ZEBET koordiniert seit 1992 für die DG XI der Europäischen Kommission bzw. für ECVAM sowie für den europäischen Kosmetikverband COLIPA eine Validierungsstudie von In-vitro-Methoden zur Erfassung phototoxischer Eigenschaften chemischer Stoffe. In dieser Validierungsstudie zeigte als einziger In-vitro-Phototoxizitätstest der bei ZEBET entwickelte 3T3 NRU PT gute Reproduzierbarkeit und Korrelation mit den in vivo ermittelten bekannten phototoxischen Eigenschaften der 30 Prüfsubstanzen.
Aufgrund dieses positiven Ergebnisses haben am 1. Oktober 1997 ECVAM und sein wissenschaftlicher Beirat empfohlen, daß dieser In-vitro-Phototoxizitätstest zur Prüfung von Stoffen auf ihr phototoxisches Potential uneingeschränkt in EU-Mitgliedstaaten eingesetzt werden kann. Inzwischen haben auch die Dienststellen der Kommission, die für die Zulassung bzw. Vermarktung pharmazeutischer und kosmetischer Präparate sowie für die toxikologische Beurteilung chemischer Stoffe zuständig sind, den 3T3-NRU-PT-Test als offizielle EU-Prüfmethode anerkannt. Voraussetzung hierfür war der erfolgreiche Abschluß einer zusätzlichen Studie mit zehn UV-Filterstoffen, die mit dem neuen Testverfahren auf ihre phototoxischen Eigenschaften zu überprüfen waren (Anmerkung 20).

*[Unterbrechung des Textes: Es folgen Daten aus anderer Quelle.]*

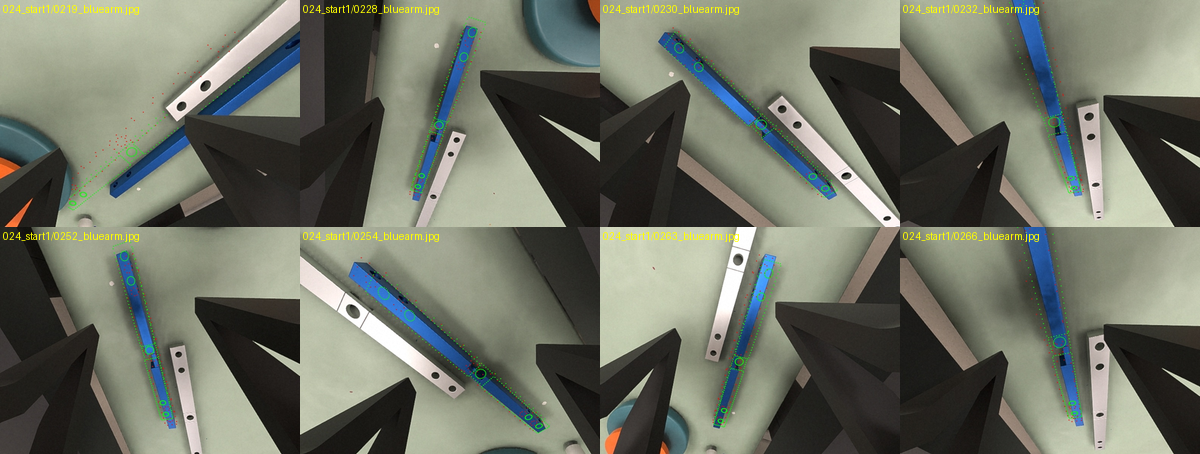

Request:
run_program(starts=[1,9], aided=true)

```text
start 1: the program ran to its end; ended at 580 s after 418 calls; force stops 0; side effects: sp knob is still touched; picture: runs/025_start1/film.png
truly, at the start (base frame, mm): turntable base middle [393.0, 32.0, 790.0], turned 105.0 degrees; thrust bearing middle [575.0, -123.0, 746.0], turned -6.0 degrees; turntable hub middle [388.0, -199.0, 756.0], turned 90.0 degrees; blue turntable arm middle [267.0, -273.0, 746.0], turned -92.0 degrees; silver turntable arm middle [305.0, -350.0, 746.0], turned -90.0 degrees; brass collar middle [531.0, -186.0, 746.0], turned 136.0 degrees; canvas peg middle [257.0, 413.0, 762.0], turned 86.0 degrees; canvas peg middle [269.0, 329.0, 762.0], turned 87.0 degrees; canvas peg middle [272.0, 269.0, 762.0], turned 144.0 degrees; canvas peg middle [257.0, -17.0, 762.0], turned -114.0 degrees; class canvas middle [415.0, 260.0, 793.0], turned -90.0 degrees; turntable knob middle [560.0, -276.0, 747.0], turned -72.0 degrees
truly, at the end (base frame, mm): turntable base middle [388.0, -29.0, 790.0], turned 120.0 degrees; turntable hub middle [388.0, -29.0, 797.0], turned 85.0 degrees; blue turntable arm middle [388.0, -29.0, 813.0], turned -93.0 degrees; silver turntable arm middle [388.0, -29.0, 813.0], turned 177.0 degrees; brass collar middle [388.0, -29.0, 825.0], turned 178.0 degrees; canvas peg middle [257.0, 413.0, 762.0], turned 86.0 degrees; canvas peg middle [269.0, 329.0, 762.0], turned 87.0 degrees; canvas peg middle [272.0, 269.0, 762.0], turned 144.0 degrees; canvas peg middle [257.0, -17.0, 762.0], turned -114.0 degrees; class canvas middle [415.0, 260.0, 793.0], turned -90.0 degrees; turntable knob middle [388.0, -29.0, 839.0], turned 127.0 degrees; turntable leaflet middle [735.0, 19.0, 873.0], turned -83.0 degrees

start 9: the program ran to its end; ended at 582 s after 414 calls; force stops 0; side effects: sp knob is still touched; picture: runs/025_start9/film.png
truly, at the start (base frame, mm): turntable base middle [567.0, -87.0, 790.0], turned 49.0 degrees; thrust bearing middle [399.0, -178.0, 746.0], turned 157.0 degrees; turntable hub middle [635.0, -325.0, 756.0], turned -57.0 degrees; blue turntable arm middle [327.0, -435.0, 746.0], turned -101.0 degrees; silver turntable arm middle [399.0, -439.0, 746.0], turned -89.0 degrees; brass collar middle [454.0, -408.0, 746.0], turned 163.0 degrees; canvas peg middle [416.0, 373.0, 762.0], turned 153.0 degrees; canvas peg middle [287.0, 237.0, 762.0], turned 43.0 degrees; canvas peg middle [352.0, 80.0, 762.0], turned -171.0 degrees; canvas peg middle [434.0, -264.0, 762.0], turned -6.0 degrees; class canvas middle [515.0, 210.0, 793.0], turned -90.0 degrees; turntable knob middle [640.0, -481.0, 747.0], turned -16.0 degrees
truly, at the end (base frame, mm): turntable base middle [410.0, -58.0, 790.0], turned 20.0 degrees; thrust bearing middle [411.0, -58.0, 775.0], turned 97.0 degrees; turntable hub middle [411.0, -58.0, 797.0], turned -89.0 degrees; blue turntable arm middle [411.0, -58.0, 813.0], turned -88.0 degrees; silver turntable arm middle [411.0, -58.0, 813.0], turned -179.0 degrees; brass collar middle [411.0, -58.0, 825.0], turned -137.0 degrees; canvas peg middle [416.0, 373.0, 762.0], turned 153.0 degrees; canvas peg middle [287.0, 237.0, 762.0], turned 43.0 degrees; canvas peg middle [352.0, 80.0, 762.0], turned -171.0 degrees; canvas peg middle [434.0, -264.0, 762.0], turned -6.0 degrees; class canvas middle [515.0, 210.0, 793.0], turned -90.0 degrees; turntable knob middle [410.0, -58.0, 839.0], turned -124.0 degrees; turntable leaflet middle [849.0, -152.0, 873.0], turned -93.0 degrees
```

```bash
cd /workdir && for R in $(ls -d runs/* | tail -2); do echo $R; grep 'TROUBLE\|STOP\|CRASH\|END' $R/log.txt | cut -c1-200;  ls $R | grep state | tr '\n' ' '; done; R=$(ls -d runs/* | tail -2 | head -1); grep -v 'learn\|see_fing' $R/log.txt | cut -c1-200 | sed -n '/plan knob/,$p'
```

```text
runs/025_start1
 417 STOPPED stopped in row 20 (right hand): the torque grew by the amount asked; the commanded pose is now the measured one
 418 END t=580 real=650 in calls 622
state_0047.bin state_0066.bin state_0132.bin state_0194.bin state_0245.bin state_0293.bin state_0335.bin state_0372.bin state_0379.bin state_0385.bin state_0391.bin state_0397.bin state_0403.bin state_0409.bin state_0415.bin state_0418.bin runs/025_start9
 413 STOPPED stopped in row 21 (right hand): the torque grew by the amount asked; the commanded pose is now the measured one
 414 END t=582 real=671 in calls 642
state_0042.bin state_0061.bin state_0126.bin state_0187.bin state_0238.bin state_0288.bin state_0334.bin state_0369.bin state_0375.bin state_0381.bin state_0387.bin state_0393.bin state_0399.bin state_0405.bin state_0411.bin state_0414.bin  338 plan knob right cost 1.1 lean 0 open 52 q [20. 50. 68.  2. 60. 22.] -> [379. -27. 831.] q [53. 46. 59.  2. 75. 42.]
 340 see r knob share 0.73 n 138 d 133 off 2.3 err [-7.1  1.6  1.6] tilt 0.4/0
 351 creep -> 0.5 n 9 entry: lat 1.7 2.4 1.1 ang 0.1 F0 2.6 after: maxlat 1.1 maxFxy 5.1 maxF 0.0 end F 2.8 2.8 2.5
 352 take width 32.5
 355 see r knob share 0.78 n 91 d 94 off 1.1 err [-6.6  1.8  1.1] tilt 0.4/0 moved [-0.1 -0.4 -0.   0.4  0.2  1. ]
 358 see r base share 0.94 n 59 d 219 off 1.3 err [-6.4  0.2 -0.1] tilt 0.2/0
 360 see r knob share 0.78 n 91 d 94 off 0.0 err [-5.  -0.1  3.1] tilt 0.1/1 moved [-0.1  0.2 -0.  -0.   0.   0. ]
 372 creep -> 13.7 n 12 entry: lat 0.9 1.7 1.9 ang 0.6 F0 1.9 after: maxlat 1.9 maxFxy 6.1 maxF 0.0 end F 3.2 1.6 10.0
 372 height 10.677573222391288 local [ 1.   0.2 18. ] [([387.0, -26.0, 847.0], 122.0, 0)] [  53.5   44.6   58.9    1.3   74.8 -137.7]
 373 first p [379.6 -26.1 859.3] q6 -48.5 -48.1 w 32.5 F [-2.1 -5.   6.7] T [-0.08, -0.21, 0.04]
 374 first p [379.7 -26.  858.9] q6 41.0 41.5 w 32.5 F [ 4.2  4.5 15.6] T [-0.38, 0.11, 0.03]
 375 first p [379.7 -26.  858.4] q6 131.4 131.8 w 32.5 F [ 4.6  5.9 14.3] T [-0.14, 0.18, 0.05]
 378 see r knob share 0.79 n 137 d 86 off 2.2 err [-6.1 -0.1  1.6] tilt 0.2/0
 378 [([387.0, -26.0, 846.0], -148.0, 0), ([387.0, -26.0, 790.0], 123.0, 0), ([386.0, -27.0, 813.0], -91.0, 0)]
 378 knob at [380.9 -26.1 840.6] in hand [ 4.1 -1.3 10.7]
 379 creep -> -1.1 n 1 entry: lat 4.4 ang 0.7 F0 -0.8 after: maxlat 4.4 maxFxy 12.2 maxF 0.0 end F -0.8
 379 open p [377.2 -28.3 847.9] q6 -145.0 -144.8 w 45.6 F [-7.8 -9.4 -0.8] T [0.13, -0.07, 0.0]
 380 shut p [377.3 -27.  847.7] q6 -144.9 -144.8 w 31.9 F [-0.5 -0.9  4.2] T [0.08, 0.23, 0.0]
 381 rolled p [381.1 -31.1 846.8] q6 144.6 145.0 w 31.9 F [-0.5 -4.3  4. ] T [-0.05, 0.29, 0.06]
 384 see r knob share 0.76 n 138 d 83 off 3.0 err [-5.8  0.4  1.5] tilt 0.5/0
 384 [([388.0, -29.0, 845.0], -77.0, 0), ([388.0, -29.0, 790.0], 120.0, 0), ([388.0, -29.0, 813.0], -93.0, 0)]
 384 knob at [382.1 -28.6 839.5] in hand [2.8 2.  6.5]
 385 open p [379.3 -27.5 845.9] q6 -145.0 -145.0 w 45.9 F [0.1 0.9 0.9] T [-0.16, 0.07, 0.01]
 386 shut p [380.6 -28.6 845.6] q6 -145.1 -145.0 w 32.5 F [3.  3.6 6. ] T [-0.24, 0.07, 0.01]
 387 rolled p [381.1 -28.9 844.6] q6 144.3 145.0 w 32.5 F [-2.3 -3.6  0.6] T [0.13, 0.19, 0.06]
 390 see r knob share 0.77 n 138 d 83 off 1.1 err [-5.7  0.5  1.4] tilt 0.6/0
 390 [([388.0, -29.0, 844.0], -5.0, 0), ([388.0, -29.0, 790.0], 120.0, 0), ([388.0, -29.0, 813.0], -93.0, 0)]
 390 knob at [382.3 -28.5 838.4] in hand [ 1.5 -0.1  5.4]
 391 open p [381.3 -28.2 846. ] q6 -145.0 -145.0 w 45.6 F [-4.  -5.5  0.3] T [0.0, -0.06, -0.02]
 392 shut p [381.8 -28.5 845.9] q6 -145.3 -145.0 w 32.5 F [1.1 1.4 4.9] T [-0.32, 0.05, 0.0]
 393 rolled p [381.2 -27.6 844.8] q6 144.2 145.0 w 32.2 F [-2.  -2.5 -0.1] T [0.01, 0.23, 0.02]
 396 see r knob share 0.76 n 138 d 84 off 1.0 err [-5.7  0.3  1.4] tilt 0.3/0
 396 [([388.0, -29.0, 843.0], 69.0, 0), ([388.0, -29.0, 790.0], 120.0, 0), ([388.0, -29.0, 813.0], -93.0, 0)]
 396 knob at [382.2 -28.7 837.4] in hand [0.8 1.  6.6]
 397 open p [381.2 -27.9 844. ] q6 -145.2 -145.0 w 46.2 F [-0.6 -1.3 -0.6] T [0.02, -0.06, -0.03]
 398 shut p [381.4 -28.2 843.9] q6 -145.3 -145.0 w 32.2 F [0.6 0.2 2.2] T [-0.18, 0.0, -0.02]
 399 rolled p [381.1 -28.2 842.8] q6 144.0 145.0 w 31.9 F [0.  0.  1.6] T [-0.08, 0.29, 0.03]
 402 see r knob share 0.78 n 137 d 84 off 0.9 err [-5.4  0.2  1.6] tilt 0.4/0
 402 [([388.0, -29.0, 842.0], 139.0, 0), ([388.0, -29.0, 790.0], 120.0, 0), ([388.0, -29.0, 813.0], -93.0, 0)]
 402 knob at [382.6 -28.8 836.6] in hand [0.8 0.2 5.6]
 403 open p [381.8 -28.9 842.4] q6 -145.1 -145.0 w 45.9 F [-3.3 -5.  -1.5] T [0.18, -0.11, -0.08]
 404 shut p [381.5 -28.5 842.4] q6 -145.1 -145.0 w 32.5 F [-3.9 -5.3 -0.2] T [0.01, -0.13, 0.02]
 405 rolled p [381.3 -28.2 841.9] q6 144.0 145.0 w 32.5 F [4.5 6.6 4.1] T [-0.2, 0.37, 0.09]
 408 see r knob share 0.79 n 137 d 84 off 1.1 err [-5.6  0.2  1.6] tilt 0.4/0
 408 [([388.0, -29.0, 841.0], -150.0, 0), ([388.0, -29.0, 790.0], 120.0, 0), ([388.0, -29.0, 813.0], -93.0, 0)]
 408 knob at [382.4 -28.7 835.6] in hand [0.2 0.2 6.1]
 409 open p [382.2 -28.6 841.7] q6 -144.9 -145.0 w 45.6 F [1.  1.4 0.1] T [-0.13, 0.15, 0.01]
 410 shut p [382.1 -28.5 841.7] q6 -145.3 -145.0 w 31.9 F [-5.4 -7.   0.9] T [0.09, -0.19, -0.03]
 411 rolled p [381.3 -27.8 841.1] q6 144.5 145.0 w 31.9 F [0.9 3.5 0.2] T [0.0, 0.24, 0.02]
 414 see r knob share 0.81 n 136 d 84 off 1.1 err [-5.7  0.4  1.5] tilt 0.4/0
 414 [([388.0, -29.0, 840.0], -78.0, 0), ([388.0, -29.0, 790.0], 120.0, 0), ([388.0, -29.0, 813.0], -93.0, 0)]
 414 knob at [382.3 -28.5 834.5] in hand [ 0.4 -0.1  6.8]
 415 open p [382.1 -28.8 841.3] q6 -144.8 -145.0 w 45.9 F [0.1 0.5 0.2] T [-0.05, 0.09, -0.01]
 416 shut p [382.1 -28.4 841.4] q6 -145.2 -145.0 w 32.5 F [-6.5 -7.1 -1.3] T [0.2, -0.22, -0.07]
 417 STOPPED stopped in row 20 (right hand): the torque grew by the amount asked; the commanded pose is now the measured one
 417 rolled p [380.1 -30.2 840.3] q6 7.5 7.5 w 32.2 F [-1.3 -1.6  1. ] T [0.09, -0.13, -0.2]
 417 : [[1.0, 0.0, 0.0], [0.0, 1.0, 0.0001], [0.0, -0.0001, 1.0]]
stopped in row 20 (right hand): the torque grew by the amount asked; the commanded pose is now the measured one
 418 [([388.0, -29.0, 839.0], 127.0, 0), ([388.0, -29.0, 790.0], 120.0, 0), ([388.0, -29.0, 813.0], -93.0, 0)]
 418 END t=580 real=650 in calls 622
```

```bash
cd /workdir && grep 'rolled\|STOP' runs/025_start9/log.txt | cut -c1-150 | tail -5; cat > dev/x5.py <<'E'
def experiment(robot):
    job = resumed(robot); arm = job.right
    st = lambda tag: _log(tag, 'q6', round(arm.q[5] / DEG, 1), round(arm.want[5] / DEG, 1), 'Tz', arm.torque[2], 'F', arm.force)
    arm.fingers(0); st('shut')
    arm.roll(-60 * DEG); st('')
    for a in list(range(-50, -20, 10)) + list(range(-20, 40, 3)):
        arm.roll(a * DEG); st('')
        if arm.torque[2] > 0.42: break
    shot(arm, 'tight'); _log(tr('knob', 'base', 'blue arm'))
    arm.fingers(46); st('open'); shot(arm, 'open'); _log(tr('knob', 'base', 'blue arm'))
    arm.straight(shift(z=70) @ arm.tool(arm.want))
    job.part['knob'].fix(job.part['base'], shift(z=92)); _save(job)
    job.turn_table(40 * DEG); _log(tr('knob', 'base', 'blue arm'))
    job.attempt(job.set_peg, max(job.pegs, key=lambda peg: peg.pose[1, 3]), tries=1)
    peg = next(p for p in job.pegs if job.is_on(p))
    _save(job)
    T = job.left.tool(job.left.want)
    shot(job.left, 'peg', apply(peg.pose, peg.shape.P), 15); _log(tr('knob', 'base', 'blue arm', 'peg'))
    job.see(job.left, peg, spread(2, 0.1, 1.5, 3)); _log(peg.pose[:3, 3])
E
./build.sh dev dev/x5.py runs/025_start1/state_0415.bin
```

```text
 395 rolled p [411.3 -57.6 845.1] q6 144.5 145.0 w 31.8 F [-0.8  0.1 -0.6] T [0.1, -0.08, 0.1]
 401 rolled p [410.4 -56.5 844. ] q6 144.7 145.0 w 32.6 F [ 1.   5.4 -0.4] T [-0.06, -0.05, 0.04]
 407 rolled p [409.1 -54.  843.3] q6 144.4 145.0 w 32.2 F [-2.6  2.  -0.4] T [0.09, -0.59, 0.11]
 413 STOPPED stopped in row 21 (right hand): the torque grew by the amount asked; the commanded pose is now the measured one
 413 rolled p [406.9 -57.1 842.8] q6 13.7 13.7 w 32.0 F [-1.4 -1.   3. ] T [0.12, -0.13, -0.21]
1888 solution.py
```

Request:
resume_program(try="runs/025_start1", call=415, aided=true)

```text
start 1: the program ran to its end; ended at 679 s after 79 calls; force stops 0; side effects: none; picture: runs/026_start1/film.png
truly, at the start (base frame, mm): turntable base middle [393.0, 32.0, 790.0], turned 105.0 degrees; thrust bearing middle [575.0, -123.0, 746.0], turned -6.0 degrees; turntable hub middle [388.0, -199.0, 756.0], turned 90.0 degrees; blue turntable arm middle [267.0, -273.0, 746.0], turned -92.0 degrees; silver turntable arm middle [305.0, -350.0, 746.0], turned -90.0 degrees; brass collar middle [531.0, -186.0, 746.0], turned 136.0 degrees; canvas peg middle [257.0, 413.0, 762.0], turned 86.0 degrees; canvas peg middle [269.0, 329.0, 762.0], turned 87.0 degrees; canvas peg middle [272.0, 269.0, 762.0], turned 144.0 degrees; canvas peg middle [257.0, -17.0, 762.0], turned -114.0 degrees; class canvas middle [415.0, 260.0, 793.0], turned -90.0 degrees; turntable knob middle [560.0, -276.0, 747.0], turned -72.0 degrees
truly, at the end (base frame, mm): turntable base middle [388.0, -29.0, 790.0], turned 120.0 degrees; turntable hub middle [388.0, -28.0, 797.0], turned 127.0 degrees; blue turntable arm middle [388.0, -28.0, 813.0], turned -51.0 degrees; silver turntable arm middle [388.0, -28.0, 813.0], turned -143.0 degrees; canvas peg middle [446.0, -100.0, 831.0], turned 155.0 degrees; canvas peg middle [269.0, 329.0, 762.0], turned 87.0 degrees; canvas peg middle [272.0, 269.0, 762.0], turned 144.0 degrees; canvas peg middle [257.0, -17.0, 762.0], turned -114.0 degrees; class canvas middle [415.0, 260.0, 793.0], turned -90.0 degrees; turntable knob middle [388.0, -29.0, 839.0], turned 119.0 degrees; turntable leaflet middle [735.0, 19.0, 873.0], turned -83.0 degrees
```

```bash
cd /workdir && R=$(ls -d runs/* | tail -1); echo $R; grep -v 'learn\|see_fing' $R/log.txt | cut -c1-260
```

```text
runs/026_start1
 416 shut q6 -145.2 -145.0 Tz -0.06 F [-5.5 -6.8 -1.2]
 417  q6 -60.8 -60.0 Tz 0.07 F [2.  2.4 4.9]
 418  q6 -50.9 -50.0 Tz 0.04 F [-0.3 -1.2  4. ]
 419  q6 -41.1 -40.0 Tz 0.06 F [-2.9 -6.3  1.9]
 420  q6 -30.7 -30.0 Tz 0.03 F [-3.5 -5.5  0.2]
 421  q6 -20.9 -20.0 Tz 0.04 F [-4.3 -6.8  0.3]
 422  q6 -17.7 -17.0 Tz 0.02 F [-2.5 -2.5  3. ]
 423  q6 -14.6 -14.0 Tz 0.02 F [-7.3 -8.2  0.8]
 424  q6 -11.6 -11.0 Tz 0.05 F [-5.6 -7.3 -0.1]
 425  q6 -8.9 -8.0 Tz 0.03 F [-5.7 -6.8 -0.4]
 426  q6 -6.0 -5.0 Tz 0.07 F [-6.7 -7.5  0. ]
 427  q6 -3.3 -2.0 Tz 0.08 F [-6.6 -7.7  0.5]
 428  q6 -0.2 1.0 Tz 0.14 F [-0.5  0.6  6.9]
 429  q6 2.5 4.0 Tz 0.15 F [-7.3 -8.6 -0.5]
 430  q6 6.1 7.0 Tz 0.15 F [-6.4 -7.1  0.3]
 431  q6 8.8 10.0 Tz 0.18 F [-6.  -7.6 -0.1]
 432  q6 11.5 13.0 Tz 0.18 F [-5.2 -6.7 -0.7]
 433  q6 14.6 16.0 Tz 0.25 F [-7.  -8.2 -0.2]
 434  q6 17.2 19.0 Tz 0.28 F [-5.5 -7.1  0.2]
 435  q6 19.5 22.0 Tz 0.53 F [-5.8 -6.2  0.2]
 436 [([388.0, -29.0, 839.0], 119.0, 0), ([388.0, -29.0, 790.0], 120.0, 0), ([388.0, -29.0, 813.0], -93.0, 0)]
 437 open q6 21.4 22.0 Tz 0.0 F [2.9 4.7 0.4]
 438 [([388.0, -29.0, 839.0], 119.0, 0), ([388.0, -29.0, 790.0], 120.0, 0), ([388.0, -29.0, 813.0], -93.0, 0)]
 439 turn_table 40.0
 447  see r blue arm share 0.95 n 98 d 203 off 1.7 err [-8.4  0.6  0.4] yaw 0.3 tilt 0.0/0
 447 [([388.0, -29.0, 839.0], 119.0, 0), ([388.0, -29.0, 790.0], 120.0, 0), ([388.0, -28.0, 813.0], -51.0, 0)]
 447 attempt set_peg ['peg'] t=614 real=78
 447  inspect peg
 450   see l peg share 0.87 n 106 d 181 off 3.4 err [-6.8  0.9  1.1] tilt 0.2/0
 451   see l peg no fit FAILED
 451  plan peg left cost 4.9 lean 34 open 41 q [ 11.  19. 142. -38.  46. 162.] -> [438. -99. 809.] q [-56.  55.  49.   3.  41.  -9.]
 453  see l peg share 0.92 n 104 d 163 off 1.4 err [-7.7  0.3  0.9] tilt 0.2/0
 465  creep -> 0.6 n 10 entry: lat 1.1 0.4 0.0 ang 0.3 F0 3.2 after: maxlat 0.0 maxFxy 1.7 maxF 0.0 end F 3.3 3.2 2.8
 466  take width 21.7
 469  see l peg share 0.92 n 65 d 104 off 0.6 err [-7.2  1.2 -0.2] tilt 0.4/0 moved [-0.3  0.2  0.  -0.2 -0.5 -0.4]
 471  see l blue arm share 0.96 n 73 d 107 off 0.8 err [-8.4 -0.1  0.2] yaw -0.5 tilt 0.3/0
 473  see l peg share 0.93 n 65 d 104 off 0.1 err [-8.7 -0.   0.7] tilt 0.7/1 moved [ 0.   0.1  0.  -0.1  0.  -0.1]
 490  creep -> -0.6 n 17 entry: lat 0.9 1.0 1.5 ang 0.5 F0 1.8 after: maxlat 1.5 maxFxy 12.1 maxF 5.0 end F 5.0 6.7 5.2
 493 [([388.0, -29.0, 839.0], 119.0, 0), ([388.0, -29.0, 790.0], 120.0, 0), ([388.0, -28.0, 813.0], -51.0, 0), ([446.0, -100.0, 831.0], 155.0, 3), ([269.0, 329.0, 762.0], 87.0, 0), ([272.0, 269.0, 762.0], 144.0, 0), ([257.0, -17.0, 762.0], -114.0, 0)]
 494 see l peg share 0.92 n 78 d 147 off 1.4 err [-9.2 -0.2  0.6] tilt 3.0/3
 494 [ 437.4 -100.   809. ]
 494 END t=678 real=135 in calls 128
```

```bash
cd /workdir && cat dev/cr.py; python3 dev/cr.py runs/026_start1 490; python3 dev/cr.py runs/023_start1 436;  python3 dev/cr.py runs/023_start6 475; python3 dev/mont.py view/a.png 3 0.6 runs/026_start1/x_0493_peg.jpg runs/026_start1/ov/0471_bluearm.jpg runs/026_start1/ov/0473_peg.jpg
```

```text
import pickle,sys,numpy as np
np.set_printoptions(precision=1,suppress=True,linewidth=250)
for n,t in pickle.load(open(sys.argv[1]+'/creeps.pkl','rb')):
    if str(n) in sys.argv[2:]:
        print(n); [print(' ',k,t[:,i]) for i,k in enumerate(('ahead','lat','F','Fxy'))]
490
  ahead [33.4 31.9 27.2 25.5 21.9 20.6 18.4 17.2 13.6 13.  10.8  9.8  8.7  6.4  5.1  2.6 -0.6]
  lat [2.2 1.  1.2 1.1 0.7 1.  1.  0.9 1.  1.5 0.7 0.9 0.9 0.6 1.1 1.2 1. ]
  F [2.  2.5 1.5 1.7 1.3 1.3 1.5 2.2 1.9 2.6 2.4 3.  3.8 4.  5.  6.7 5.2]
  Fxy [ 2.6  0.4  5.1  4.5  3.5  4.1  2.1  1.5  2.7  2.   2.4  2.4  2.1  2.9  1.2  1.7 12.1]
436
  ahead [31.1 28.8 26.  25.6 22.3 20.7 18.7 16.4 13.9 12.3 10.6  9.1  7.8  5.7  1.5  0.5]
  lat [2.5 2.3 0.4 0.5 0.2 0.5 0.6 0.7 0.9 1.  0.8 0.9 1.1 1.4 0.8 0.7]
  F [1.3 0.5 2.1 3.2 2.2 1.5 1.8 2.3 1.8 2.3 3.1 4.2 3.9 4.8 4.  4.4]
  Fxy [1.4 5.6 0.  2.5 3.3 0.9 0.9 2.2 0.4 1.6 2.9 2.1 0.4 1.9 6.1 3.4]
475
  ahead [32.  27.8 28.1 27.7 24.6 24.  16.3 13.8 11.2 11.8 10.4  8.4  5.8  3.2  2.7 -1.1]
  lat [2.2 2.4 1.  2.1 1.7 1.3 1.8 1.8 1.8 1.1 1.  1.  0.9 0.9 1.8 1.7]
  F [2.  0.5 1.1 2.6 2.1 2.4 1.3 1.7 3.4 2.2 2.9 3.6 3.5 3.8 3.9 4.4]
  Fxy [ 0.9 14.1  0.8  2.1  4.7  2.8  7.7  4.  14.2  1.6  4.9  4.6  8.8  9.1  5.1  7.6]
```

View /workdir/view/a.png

Die Europäische Kommission hat im September 1998 den Entwurf einer Prüfrichtlinie zur
Prüfung auf phototoxische Eigenschaften bei der OECD eingereicht, die auf dem
3T3-NRU-PT-Test basiert. Wenn die OECD diese Prüfrichtlinie akzeptiert, ist der
3T3-NRU-PT-Test der erste erfolgreich experimentell validierte In-vitro-Toxizitätstest,
der in die offizielle Sammlung der OECD-Prüfrichtlinien aufgenommen und auf diese Weise
weltweit anerkannt wird.
Nach Abschluß des internationalen Prävalidierungsprojekts zur Erfassung ätzender Eigenschaften von chemischen Stoffen und Zubereitungen an der Haut wurde Anfang 1996 eine von ECVAM finanzierte formale Validierungsstudie mit vier Testsystemen begonnen. In dieser Validierungsstudie war ZEBET im Management-Team vertreten und nahm gleichzeitig als sog. "leading laboratory" für den Test mit künstlicher menschlicher Haut teil.

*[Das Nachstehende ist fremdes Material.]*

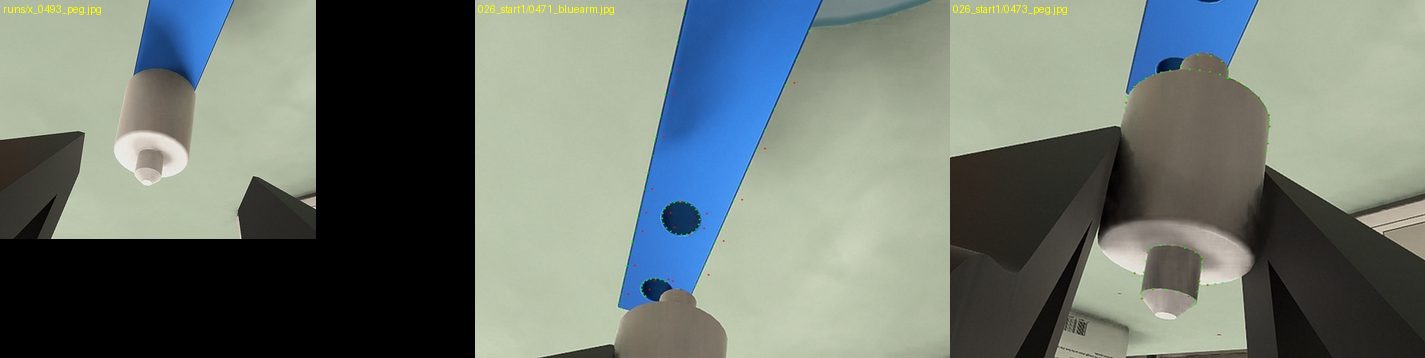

Der experimentelle Teil der Validierungsstudie umfaßte vier In-vitro-Testsysteme, und zwar den "rat skin Transcutaneous Electrical Resistance (TER)"-Test, CORROSITEX, einen Test mit dem künstlichen menschlichen Hautmodell (Skin² ZK 1350) und einen Test mit künstlicher menschlicher Epidermis (EPISKIN). Das Ergebnis der Studie läßt sich wie folgt kurz zusammenfassen: Alle vier In-vitro-Testsysteme zeigten eine ausreichende bis hervorragende Reproduzierbarkeit, jedoch erfüllten nur zwei Testsysteme die Akzeptanzkriterien für die notwendige Korrelation mit den In-vivo-Daten (TER-Test, EPISKIN).
Das ECVAM Scientific Advisory Committee (ESAC) hat sich der positiven Bewertung des TER und EPISKIN als wissenschaftlich validierte Tests angeschlossen und diese für die regulatorische Anwendung empfohlen. Die zuständigen Dienststellen der Kommission haben gleichlautende Stellungnahmen zur Validität der Tests abgegeben.
In einer abschließenden, von ECVAM initiierten Evaluierungsstudie, an der sich ZEBET auch beteiligt hat (Anmerkung 21), wurden alle Informationen über die 60 Stoffe zusammengetragen, die nach dem gegenwärtigen von der OECD verabschiedeten Stufenschema zur Klassifizierung ätzender
Eigenschaften verwendet werden können (Struktur-Wirkungs-Beziehung, pH-Wert, Säure-
und Basenstärke, validierte In-vitro-Tests und schließlich der Test am Kaninchen). Die
Studie ergab, daß der Test am Kaninchen für die Vorhersage ätzender Eigenschaften von
Stoffen nicht mehr nötig ist.
1997 wurde unter der Federführung von ZEBET mit einer von ECVAM finanzierten Studie zur Prävalidierung und Validierung von drei In-vitro-Embryotoxizitätstests begonnen. Bei den Tests handelt es sich um die In-vitro-Kultur ganzer Rattenembryonen (WEC = whole embryo culture), um die Kultur von Zellen aus den Extremitätenknospen von Rattenembryonen (MM = Micromass) und um den embryonalen Stammzelltest (EST), in dem embryonale, totipotente Stammzellen (ES-Zellen) verwendet werden.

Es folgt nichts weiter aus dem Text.